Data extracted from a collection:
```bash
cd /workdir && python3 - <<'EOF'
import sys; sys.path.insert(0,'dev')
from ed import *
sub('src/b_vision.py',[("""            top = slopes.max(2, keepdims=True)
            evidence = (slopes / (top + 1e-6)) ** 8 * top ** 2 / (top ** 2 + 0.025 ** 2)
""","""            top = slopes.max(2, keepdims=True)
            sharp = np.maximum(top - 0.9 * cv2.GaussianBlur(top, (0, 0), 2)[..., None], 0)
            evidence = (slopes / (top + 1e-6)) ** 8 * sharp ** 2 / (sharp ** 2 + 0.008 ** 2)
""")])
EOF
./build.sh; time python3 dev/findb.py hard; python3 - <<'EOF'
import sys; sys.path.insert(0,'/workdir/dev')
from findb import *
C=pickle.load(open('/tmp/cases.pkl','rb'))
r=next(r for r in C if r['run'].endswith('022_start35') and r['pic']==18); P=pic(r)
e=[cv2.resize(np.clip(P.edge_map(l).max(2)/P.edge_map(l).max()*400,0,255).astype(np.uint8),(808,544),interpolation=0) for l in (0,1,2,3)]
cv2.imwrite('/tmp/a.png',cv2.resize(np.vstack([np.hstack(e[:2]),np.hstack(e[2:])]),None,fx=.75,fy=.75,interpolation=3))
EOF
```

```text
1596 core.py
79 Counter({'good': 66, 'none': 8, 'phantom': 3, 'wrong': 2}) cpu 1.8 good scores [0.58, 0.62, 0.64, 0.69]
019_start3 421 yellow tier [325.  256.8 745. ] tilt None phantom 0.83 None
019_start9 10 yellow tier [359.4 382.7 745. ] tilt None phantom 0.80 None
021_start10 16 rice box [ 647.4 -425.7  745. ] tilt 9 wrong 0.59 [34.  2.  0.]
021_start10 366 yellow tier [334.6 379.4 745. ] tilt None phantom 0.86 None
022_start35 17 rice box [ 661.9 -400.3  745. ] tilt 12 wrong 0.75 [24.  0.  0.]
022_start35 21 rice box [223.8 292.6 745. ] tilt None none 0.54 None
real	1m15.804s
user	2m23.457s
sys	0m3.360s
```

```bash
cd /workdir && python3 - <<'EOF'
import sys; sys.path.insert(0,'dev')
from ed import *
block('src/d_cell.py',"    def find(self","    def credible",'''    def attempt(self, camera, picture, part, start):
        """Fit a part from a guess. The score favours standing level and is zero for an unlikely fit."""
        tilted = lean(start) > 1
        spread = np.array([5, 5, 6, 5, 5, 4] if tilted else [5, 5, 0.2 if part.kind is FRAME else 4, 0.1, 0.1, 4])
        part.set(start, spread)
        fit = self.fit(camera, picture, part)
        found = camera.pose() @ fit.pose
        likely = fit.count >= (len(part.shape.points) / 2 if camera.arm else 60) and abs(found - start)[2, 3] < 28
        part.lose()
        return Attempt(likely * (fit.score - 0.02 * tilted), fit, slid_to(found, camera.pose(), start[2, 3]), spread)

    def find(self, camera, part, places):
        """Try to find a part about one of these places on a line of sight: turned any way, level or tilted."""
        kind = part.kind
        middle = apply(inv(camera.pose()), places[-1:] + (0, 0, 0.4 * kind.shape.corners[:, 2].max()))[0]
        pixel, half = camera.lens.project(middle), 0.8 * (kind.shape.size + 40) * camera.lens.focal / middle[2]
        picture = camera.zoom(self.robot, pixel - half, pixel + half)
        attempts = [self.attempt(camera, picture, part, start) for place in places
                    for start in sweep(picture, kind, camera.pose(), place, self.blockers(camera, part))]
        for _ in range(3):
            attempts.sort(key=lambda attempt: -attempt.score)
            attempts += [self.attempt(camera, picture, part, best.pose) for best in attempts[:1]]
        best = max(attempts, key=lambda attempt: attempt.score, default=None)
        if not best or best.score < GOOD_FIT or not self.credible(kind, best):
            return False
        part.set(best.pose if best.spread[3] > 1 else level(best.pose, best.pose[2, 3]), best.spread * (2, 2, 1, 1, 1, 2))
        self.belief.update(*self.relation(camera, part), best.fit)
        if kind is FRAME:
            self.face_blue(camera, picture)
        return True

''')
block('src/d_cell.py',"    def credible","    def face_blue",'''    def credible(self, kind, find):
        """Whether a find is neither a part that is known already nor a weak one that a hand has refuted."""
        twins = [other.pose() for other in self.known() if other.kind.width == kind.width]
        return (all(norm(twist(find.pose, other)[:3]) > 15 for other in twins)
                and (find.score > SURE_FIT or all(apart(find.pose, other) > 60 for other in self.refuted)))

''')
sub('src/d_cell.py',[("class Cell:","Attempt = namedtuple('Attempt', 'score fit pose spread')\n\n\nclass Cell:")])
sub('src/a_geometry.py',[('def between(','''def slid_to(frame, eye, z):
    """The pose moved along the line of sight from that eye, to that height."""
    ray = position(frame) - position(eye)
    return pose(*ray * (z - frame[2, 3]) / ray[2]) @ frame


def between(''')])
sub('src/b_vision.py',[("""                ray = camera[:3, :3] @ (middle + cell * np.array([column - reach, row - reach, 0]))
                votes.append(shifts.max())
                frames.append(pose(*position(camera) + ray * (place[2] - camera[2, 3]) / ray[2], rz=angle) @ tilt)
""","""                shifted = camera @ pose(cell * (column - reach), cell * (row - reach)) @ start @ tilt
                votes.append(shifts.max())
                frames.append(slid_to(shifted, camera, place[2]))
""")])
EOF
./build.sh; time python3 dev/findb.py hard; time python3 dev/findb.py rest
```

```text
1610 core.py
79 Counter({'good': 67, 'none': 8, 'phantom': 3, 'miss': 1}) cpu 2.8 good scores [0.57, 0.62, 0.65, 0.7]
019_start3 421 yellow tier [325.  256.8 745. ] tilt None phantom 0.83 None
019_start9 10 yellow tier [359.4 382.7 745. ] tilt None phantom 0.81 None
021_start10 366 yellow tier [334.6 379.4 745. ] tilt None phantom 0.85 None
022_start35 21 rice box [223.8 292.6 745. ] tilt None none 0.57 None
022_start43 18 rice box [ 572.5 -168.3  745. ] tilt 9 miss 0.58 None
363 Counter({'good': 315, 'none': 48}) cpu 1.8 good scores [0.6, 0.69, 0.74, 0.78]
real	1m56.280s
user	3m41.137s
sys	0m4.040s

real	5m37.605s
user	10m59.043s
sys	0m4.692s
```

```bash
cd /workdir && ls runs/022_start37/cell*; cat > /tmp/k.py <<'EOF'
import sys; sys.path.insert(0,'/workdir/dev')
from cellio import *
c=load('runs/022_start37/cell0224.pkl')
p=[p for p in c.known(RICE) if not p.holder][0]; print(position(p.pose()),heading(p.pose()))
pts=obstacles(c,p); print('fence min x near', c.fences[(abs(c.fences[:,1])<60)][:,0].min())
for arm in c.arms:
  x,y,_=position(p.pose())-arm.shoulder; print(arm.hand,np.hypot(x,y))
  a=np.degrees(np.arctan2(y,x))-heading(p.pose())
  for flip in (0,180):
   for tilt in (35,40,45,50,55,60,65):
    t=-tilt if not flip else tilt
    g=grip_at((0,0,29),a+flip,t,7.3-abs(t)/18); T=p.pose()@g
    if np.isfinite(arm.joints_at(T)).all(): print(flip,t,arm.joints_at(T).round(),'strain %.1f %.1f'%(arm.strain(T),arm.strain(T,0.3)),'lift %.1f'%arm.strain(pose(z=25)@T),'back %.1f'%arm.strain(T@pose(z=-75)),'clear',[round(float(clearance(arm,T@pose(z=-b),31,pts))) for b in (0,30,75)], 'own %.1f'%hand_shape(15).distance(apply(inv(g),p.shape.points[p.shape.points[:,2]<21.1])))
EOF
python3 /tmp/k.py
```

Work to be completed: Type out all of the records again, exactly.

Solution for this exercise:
```bash
cd /workdir && python3 - <<'EOF'
import sys; sys.path.insert(0,'dev')
from ed import *
sub('src/b_vision.py',[("""            top = slopes.max(2, keepdims=True)
            evidence = (slopes / (top + 1e-6)) ** 8 * top ** 2 / (top ** 2 + 0.025 ** 2)
""","""            top = slopes.max(2, keepdims=True)
            sharp = np.maximum(top - 0.9 * cv2.GaussianBlur(top, (0, 0), 2)[..., None], 0)
            evidence = (slopes / (top + 1e-6)) ** 8 * sharp ** 2 / (sharp ** 2 + 0.008 ** 2)
""")])
EOF
./build.sh; time python3 dev/findb.py hard; python3 - <<'EOF'
import sys; sys.path.insert(0,'/workdir/dev')
from findb import *
C=pickle.load(open('/tmp/cases.pkl','rb'))
r=next(r for r in C if r['run'].endswith('022_start35') and r['pic']==18); P=pic(r)
e=[cv2.resize(np.clip(P.edge_map(l).max(2)/P.edge_map(l).max()*400,0,255).astype(np.uint8),(808,544),interpolation=0) for l in (0,1,2,3)]
cv2.imwrite('/tmp/a.png',cv2.resize(np.vstack([np.hstack(e[:2]),np.hstack(e[2:])]),None,fx=.75,fy=.75,interpolation=3))
EOF
```

```text
1596 core.py
79 Counter({'good': 66, 'none': 8, 'phantom': 3, 'wrong': 2}) cpu 1.8 good scores [0.58, 0.62, 0.64, 0.69]
019_start3 421 yellow tier [325.  256.8 745. ] tilt None phantom 0.83 None
019_start9 10 yellow tier [359.4 382.7 745. ] tilt None phantom 0.80 None
021_start10 16 rice box [ 647.4 -425.7  745. ] tilt 9 wrong 0.59 [34.  2.  0.]
021_start10 366 yellow tier [334.6 379.4 745. ] tilt None phantom 0.86 None
022_start35 17 rice box [ 661.9 -400.3  745. ] tilt 12 wrong 0.75 [24.  0.  0.]
022_start35 21 rice box [223.8 292.6 745. ] tilt None none 0.54 None
real	1m15.804s
user	2m23.457s
sys	0m3.360s
```

```bash
cd /workdir && python3 - <<'EOF'
import sys; sys.path.insert(0,'dev')
from ed import *
block('src/d_cell.py',"    def find(self","    def credible",'''    def attempt(self, camera, picture, part, start):
        """Fit a part from a guess. The score favours standing level and is zero for an unlikely fit."""
        tilted = lean(start) > 1
        spread = np.array([5, 5, 6, 5, 5, 4] if tilted else [5, 5, 0.2 if part.kind is FRAME else 4, 0.1, 0.1, 4])
        part.set(start, spread)
        fit = self.fit(camera, picture, part)
        found = camera.pose() @ fit.pose
        likely = fit.count >= (len(part.shape.points) / 2 if camera.arm else 60) and abs(found - start)[2, 3] < 28
        part.lose()
        return Attempt(likely * (fit.score - 0.02 * tilted), fit, slid_to(found, camera.pose(), start[2, 3]), spread)

    def find(self, camera, part, places):
        """Try to find a part about one of these places on a line of sight: turned any way, level or tilted."""
        kind = part.kind
        middle = apply(inv(camera.pose()), places[-1:] + (0, 0, 0.4 * kind.shape.corners[:, 2].max()))[0]
        pixel, half = camera.lens.project(middle), 0.8 * (kind.shape.size + 40) * camera.lens.focal / middle[2]
        picture = camera.zoom(self.robot, pixel - half, pixel + half)
        attempts = [self.attempt(camera, picture, part, start) for place in places
                    for start in sweep(picture, kind, camera.pose(), place, self.blockers(camera, part))]
        for _ in range(3):
            attempts.sort(key=lambda attempt: -attempt.score)
            attempts += [self.attempt(camera, picture, part, best.pose) for best in attempts[:1]]
        best = max(attempts, key=lambda attempt: attempt.score, default=None)
        if not best or best.score < GOOD_FIT or not self.credible(kind, best):
            return False
        part.set(best.pose if best.spread[3] > 1 else level(best.pose, best.pose[2, 3]), best.spread * (2, 2, 1, 1, 1, 2))
        self.belief.update(*self.relation(camera, part), best.fit)
        if kind is FRAME:
            self.face_blue(camera, picture)
        return True

''')
block('src/d_cell.py',"    def credible","    def face_blue",'''    def credible(self, kind, find):
        """Whether a find is neither a part that is known already nor a weak one that a hand has refuted."""
        twins = [other.pose() for other in self.known() if other.kind.width == kind.width]
        return (all(norm(twist(find.pose, other)[:3]) > 15 for other in twins)
                and (find.score > SURE_FIT or all(apart(find.pose, other) > 60 for other in self.refuted)))

''')
sub('src/d_cell.py',[("class Cell:","Attempt = namedtuple('Attempt', 'score fit pose spread')\n\n\nclass Cell:")])
sub('src/a_geometry.py',[('def between(','''def slid_to(frame, eye, z):
    """The pose moved along the line of sight from that eye, to that height."""
    ray = position(frame) - position(eye)
    return pose(*ray * (z - frame[2, 3]) / ray[2]) @ frame


def between(''')])
sub('src/b_vision.py',[("""                ray = camera[:3, :3] @ (middle + cell * np.array([column - reach, row - reach, 0]))
                votes.append(shifts.max())
                frames.append(pose(*position(camera) + ray * (place[2] - camera[2, 3]) / ray[2], rz=angle) @ tilt)
""","""                shifted = camera @ pose(cell * (column - reach), cell * (row - reach)) @ start @ tilt
                votes.append(shifts.max())
                frames.append(slid_to(shifted, camera, place[2]))
""")])
EOF
./build.sh; time python3 dev/findb.py hard; time python3 dev/findb.py rest
```

```text
1610 core.py
79 Counter({'good': 67, 'none': 8, 'phantom': 3, 'miss': 1}) cpu 2.8 good scores [0.57, 0.62, 0.65, 0.7]
019_start3 421 yellow tier [325.  256.8 745. ] tilt None phantom 0.83 None
019_start9 10 yellow tier [359.4 382.7 745. ] tilt None phantom 0.81 None
021_start10 366 yellow tier [334.6 379.4 745. ] tilt None phantom 0.85 None
022_start35 21 rice box [223.8 292.6 745. ] tilt None none 0.57 None
022_start43 18 rice box [ 572.5 -168.3  745. ] tilt 9 miss 0.58 None
363 Counter({'good': 315, 'none': 48}) cpu 1.8 good scores [0.6, 0.69, 0.74, 0.78]
real	1m56.280s
user	3m41.137s
sys	0m4.040s

real	5m37.605s
user	10m59.043s
sys	0m4.692s
```

```bash
cd /workdir && ls runs/022_start37/cell*; cat > /tmp/k.py <<'EOF'
import sys; sys.path.insert(0,'/workdir/dev')
from cellio import *
c=load('runs/022_start37/cell0224.pkl')
p=[p for p in c.known(RICE) if not p.holder][0]; print(position(p.pose()),heading(p.pose()))
pts=obstacles(c,p); print('fence min x near', c.fences[(abs(c.fences[:,1])<60)][:,0].min())
for arm in c.arms:
  x,y,_=position(p.pose())-arm.shoulder; print(arm.hand,np.hypot(x,y))
  a=np.degrees(np.arctan2(y,x))-heading(p.pose())
  for flip in (0,180):
   for tilt in (35,40,45,50,55,60,65):
    t=-tilt if not flip else tilt
    g=grip_at((0,0,29),a+flip,t,7.3-abs(t)/18); T=p.pose()@g
    if np.isfinite(arm.joints_at(T)).all(): print(flip,t,arm.joints_at(T).round(),'strain %.1f %.1f'%(arm.strain(T),arm.strain(T,0.3)),'lift %.1f'%arm.strain(pose(z=25)@T),'back %.1f'%arm.strain(T@pose(z=-75)),'clear',[round(float(clearance(arm,T@pose(z=-b),31,pts))) for b in (0,30,75)], 'own %.1f'%hand_shape(15).distance(apply(inv(g),p.shape.points[p.shape.points[:,2]<21.1])))
EOF
python3 /tmp/k.py
```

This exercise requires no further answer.